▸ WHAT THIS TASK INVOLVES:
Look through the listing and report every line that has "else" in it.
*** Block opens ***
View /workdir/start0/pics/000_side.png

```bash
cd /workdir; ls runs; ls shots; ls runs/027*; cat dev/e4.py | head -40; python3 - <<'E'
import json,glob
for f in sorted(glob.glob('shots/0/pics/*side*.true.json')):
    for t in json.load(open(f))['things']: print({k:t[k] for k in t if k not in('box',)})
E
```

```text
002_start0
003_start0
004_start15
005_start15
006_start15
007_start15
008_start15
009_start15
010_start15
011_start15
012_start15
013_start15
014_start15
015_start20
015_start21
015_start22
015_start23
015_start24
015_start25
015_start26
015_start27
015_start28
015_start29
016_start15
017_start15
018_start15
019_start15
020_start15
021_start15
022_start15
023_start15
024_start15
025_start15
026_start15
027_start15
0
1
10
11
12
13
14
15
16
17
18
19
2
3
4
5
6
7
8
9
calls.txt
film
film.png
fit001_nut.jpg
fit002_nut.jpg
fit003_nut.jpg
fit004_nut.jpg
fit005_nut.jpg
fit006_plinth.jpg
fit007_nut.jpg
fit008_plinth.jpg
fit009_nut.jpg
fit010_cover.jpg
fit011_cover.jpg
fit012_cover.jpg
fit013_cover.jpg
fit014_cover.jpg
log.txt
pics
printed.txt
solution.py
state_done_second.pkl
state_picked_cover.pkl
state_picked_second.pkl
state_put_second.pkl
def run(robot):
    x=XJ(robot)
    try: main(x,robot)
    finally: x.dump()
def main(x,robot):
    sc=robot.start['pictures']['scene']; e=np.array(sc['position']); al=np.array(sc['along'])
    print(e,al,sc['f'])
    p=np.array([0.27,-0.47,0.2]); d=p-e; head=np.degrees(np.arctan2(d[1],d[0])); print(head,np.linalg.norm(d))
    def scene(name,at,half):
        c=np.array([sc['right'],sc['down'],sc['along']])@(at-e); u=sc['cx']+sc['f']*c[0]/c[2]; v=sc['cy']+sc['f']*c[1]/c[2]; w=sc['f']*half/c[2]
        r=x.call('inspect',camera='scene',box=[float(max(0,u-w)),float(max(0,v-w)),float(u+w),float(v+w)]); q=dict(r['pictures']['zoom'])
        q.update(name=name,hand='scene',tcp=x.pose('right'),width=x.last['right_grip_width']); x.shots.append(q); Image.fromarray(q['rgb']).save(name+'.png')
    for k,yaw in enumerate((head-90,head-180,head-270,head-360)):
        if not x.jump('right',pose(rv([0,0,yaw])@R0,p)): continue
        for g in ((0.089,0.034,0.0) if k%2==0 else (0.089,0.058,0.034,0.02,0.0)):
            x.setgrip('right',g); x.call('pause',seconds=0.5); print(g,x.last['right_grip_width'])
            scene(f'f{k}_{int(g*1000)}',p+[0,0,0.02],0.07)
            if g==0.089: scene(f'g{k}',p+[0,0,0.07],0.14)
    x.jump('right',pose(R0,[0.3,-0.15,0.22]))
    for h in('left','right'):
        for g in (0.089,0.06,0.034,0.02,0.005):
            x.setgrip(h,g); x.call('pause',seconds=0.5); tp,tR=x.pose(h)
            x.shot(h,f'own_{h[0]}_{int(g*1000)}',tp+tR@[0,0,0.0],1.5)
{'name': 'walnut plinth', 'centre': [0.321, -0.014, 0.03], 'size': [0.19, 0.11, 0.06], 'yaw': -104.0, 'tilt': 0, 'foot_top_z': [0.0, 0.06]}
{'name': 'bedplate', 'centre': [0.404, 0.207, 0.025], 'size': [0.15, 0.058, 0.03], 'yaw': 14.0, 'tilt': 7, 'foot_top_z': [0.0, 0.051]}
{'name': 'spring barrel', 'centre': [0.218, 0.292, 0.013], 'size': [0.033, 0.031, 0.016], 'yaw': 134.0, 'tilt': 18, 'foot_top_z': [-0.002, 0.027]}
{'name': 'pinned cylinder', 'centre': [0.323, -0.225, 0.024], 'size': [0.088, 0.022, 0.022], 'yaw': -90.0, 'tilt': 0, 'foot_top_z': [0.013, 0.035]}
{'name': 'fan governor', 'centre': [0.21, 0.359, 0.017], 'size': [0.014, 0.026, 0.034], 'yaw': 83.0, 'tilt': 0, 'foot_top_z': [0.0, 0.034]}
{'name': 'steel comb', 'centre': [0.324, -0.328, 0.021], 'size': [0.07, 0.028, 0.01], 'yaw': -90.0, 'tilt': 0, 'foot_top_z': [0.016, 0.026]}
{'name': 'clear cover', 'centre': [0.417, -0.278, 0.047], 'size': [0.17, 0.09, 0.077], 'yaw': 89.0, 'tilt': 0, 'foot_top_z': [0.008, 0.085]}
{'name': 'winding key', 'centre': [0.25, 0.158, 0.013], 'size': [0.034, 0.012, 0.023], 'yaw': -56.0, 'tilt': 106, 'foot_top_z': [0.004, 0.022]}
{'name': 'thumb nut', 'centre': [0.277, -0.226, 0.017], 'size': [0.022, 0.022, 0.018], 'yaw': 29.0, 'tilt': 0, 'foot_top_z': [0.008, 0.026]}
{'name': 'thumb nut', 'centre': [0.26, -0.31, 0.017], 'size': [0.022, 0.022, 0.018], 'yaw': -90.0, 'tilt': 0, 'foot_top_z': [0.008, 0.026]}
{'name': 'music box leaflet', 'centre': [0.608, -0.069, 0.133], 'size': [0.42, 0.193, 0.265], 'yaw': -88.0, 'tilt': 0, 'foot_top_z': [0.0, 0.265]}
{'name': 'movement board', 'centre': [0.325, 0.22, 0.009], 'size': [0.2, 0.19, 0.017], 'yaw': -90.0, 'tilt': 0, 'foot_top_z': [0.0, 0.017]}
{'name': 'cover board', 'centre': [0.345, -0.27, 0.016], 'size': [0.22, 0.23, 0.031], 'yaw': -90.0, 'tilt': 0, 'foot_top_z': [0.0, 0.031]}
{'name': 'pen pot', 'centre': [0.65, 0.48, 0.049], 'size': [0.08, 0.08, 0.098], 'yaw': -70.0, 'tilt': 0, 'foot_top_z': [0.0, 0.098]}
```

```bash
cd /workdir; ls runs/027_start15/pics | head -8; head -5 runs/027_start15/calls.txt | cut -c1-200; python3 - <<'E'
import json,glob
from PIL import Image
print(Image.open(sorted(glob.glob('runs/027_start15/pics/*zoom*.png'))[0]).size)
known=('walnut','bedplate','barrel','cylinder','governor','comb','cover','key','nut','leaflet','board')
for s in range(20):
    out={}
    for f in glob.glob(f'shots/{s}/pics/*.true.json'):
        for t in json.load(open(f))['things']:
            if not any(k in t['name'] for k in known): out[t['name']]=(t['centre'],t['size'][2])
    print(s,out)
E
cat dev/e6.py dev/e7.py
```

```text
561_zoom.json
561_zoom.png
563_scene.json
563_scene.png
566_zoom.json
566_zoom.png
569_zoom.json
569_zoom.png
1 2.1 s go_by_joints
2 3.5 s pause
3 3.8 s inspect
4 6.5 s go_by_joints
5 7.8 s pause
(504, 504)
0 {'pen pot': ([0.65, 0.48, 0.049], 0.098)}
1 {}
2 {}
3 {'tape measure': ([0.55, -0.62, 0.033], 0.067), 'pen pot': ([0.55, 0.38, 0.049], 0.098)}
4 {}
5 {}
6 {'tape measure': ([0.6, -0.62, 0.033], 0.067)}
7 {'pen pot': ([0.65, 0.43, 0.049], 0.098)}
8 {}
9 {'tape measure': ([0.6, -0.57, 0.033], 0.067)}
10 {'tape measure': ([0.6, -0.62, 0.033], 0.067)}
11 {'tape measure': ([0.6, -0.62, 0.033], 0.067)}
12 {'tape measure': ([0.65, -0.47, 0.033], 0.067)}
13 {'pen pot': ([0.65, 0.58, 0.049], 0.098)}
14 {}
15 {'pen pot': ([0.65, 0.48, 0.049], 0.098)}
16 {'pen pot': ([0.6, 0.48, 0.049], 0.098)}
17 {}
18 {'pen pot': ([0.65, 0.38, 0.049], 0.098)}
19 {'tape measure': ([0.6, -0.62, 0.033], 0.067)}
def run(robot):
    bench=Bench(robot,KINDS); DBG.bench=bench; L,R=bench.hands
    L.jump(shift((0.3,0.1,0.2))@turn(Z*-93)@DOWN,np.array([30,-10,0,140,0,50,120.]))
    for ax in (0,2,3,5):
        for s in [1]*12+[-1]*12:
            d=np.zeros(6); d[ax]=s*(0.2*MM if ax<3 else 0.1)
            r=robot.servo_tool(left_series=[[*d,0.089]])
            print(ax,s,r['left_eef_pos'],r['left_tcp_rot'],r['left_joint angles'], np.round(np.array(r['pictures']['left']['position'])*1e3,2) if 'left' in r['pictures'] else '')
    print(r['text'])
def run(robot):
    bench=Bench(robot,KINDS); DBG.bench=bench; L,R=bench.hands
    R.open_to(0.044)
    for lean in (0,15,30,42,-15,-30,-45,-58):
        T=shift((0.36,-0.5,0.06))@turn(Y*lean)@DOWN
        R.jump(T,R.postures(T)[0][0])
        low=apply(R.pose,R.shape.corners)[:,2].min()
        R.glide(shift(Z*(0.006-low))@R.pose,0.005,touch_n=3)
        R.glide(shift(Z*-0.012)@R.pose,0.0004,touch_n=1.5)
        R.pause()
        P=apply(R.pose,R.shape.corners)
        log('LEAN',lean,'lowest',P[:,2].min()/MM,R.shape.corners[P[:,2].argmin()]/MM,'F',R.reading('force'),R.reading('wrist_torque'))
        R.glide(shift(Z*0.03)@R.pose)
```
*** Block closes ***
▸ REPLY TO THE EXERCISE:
        for g in ((0.089,0.034,0.0) if k%2==0 else (0.089,0.058,0.034,0.02,0.0)):
            d=np.zeros(6); d[ax]=s*(0.2*MM if ax<3 else 0.1)
            print(ax,s,r['left_eef_pos'],r['left_tcp_rot'],r['left_joint angles'], np.round(np.array(r['pictures']['left']['position'])*1e3,2) if 'left' in r['pictures'] else '')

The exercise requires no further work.